Sunday 23 February 2014

Home and Dry? Part 2

A couple of days later came the experience I had been dreading.  Samuel was very slow with one of his feeds.  I tried not to worry too much but he didn't cry for his next feed and was very sleepy - too sleepy to take his milk.  We called the hospital and a neonatal nurse came out to see us.  She weighed Sam and we discovered that he had lost a bit of weight.  She explained that he might be wearing himself out at feeding times by taking too much overloading his stomach and then not having the energy, or stomach space for his next feed.  She suggested that we draw his feeds out to 4 hourly rather than demand feeding him.  She said not to feed him any less than 4 hourly as he was so tiny and we ran the risk of exhausting him and overloading his stomach.  A couple of days passed and his feeding hadn't really improved.  He was screaming and struggling to go the full 4 hours but if we tried to respond to his cries and feed him before hand he would take a tiny amount before falling asleep from exhaustion.  He then wouldn't make it anywhere near his next feed.  He was nearly falling asleep from a combination of exhaustion and frustration.  A very well meaning person told us the newborn babies always have difficulty feeding. I can remember, all too clearly, the frustration I felt; Sam wasn't a normal newborn baby.  He fell under the category of 'very low birth weight', health professionals were concerned about his weight gain and he wasn't feeding properly.  I was still keeping the charts we had been shown to keep in SCBU, showing exactly how much milk he was taking at exactly what time.  I knew I was becoming obsessive but something told me that if I didn't keep the charts, if I didn't monitor his feeds, he would fail to thrive.

A couple of days later the midwife came out again.  If she thought I was tired and emotional before, I dread to think what she must have made of me this time!  We discussed Sam's feeding and sleeping patterns and he was weighed again.  The midwife still wasn't happy with his weight gain and he was prescribed a very high calorie formula and we were given a load of premature teats that would hopefully make feeding a bit less of an effort for him.  We were warned that if his feeding and weight gain didn't improve we would be looking at him going back on the naso-gastric feeding tube.  Everything felt like such an effort.  Although his feeding didn't improve dramatically, the high calorie milk made a huge difference and he gained 1/2 lb in the space of a week.  I can remember the relief - and pride - that I felt.

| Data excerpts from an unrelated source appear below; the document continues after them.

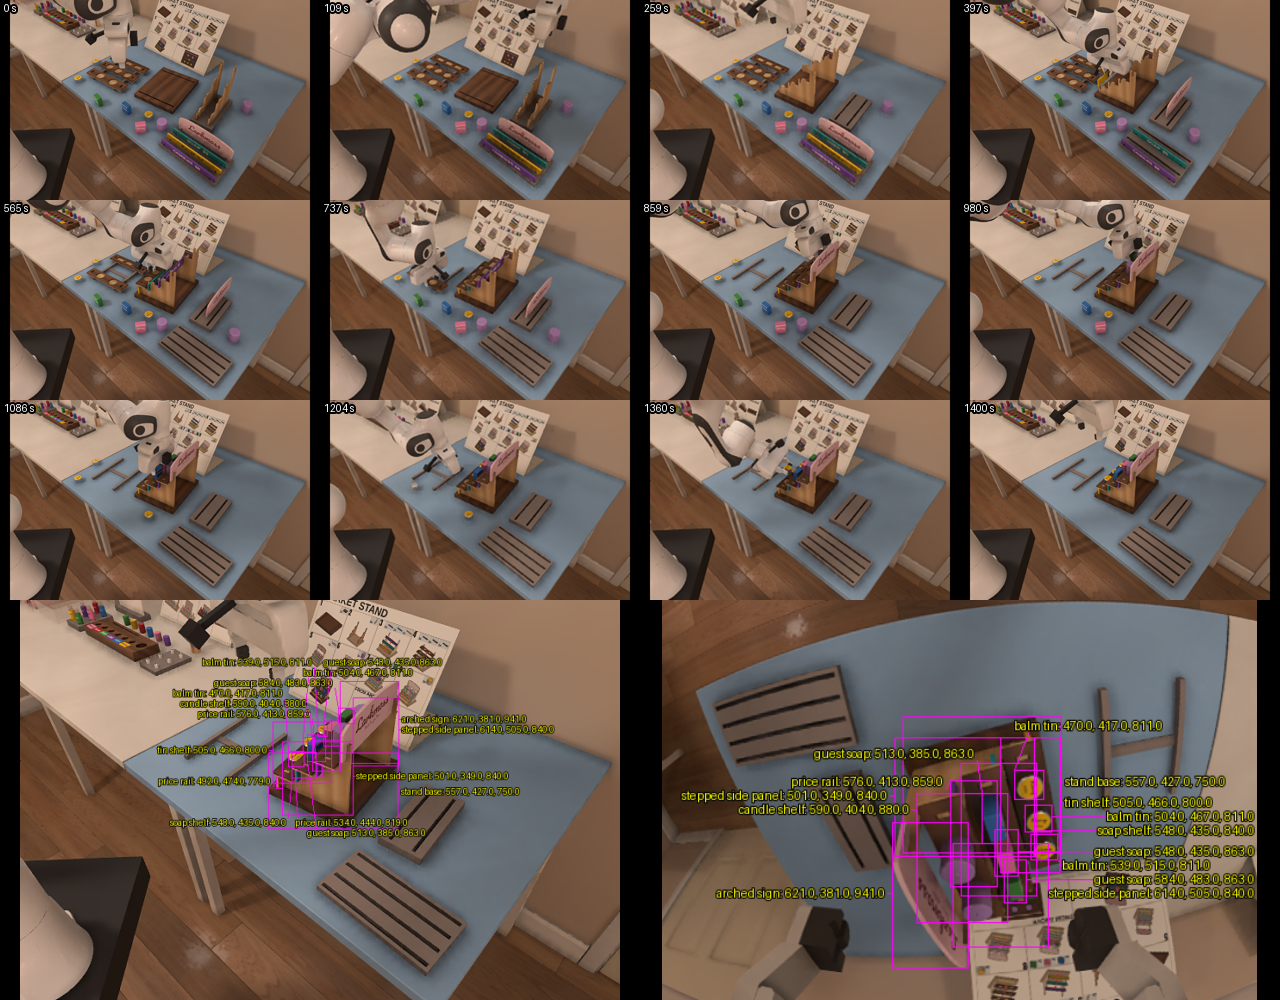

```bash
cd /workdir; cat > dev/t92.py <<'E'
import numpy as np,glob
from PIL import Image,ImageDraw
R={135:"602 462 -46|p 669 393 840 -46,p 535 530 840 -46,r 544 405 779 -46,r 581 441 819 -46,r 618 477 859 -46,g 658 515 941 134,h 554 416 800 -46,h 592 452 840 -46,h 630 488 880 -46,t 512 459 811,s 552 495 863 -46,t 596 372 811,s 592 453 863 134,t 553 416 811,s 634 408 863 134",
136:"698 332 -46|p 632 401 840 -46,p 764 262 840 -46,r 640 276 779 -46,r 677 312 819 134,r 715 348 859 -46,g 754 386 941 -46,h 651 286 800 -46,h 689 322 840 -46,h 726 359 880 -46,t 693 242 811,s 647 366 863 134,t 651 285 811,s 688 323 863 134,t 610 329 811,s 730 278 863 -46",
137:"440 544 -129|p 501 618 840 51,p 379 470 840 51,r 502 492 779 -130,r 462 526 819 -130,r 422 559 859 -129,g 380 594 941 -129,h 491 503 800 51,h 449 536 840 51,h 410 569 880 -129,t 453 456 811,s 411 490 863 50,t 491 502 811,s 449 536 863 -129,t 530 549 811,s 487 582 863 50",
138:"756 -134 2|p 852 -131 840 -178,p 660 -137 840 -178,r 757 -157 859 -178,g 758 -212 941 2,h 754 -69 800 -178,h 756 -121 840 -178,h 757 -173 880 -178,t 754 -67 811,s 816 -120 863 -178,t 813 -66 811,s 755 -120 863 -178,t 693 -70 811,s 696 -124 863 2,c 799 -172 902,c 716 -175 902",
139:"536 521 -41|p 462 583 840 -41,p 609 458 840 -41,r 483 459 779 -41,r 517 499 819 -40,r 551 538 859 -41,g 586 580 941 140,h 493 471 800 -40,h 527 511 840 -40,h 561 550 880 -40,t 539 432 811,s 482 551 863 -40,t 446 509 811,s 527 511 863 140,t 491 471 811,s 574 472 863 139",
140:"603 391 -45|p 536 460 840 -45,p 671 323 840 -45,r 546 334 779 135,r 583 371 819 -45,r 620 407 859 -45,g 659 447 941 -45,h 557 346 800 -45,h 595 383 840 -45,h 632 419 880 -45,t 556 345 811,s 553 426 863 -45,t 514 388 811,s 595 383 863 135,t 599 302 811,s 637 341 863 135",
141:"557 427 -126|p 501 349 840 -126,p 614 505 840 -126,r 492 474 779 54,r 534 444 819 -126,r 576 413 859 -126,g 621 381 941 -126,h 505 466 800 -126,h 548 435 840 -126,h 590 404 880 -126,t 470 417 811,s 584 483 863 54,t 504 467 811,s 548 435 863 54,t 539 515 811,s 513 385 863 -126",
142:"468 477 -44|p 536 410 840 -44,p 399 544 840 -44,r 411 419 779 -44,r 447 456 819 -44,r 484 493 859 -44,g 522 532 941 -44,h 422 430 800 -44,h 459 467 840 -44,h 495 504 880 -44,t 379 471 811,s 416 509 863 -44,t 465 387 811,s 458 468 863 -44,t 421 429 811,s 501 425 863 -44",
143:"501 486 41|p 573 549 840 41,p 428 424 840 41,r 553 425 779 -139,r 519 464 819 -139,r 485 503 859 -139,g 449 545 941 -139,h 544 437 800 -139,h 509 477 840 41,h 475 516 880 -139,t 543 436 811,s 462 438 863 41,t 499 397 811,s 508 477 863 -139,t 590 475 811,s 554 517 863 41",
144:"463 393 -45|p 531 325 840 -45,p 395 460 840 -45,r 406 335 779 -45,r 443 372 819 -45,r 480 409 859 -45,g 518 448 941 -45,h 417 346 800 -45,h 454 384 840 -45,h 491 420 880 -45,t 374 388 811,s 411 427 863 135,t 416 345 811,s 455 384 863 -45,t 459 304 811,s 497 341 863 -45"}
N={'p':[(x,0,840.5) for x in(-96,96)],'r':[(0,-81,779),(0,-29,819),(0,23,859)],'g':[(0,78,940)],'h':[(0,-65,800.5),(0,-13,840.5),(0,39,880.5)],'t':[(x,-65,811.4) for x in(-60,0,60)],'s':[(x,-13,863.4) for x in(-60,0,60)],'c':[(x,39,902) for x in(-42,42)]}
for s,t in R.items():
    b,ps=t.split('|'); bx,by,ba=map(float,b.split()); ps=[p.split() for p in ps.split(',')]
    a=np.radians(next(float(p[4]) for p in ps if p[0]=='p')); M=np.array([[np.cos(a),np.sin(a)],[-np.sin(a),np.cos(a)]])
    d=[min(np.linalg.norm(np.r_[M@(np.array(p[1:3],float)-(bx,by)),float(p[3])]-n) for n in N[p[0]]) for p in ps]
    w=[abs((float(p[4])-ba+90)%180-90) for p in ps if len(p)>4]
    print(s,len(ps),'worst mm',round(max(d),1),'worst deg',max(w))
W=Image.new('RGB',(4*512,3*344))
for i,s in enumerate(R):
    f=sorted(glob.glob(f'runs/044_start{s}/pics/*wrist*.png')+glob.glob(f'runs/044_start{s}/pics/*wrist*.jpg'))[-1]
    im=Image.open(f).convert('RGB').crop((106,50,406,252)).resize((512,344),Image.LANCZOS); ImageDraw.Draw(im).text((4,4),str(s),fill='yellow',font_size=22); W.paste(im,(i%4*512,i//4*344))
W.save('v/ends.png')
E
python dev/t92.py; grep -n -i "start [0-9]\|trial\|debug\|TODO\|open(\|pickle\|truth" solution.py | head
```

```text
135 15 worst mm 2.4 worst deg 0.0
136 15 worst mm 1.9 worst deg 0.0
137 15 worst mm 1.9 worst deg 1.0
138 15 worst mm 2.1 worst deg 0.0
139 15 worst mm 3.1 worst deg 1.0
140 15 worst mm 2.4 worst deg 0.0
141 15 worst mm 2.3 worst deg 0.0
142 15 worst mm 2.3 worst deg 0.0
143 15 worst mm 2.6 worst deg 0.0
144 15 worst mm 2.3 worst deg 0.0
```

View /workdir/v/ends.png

Sam had been home for two weeks when I braved the world of parent and toddler groups.  I had been going stir crazy at home and, due to Sam's prematurity, I hadn't been able to do any antenatal classes and as a result had only met one other person who was pregnant at the same time as me.  I decided that the children's centres were probably a good place to start for meeting people.  One of the first groups that I went along to was a children's centre 'Baby Club' where mums had the opportunity to sit around, chat, offload to each other and drink coffee until it came out of our ears! As I wasn't breast feeding, the caffeine seemed like a very good idea.  The first time I went along I could see that the room was very clearly split into different groups of mums who all seemed to know each other.  Sam's size, for once, did me a huge favour and became a hot topic of conversation drawing me into chatting with one of the groups. They all seemed lovely and had babies the same age as Sam.  I found out that these ladies had met through NCT classes that they had done together before their babies were born.  One of the ladies, Mary, looked vaguely familiar although I couldn't place her.  As we continued to talk, mainly about our babies, Mary asked when Sam's birth date was, and on which ward I was in hospital.  I explained that, although I had been on the c-section ward, Sam was in special care.  Straight away, she exclaimed that she had been in the bed opposite me before her c-section and had watched me trying to assemble a breast pump!  I couldn't believe that she had remembered me and was even more shocked to find out that she had been thinking of me since seeing me in such a state that day!  We exchanged numbers and another of the ladies in the group, Karen, took my email address telling me that she was going to invite the NCT groups round for lunch one day and would love for me to come too.  And so my group of 'mummy friends' was made.  I went home and couldn't stop telling John about the other mums I had met and how I had even been invited for lunch!  Finally it seemed like things were becoming more 'normal'.  Over the next months and years these friends became some of my closest friends and I am so grateful for getting to know them.  I don't know how I'd have survived the aftermath of Emilie's death without their support.